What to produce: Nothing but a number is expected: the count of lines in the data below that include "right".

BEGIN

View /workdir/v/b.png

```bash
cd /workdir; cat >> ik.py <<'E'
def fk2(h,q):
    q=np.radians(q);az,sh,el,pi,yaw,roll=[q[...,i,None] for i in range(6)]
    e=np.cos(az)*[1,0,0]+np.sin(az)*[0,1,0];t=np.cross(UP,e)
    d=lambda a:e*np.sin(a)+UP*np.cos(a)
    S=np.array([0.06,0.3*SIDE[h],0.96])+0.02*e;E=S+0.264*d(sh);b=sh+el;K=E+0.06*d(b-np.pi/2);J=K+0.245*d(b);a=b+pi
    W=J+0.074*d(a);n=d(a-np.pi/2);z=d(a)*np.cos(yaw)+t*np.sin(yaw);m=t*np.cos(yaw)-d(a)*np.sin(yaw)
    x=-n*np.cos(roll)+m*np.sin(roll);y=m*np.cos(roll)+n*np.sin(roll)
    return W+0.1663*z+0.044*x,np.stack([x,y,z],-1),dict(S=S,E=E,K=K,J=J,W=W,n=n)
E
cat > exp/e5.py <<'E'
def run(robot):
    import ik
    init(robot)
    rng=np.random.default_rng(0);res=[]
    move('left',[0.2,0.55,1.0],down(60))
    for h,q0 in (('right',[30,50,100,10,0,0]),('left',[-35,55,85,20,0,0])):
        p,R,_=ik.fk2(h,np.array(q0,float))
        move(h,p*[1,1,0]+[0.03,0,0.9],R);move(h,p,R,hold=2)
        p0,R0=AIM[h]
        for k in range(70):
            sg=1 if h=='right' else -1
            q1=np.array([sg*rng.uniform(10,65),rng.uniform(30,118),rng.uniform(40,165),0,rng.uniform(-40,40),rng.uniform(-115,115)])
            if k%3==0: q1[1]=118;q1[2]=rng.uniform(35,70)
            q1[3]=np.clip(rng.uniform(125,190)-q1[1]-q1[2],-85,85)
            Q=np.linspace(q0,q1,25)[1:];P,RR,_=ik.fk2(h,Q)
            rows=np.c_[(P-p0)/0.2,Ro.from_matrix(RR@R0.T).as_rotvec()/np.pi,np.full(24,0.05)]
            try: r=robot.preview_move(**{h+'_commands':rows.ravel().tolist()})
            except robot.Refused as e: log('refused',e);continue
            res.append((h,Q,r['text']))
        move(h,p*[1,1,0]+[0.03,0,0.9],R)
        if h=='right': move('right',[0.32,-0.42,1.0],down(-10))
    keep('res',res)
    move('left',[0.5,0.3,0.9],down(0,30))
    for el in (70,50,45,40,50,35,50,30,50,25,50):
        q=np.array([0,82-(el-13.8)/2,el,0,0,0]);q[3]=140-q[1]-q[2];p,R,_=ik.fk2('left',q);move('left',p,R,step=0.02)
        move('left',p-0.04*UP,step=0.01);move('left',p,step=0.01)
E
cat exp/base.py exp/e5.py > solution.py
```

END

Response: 3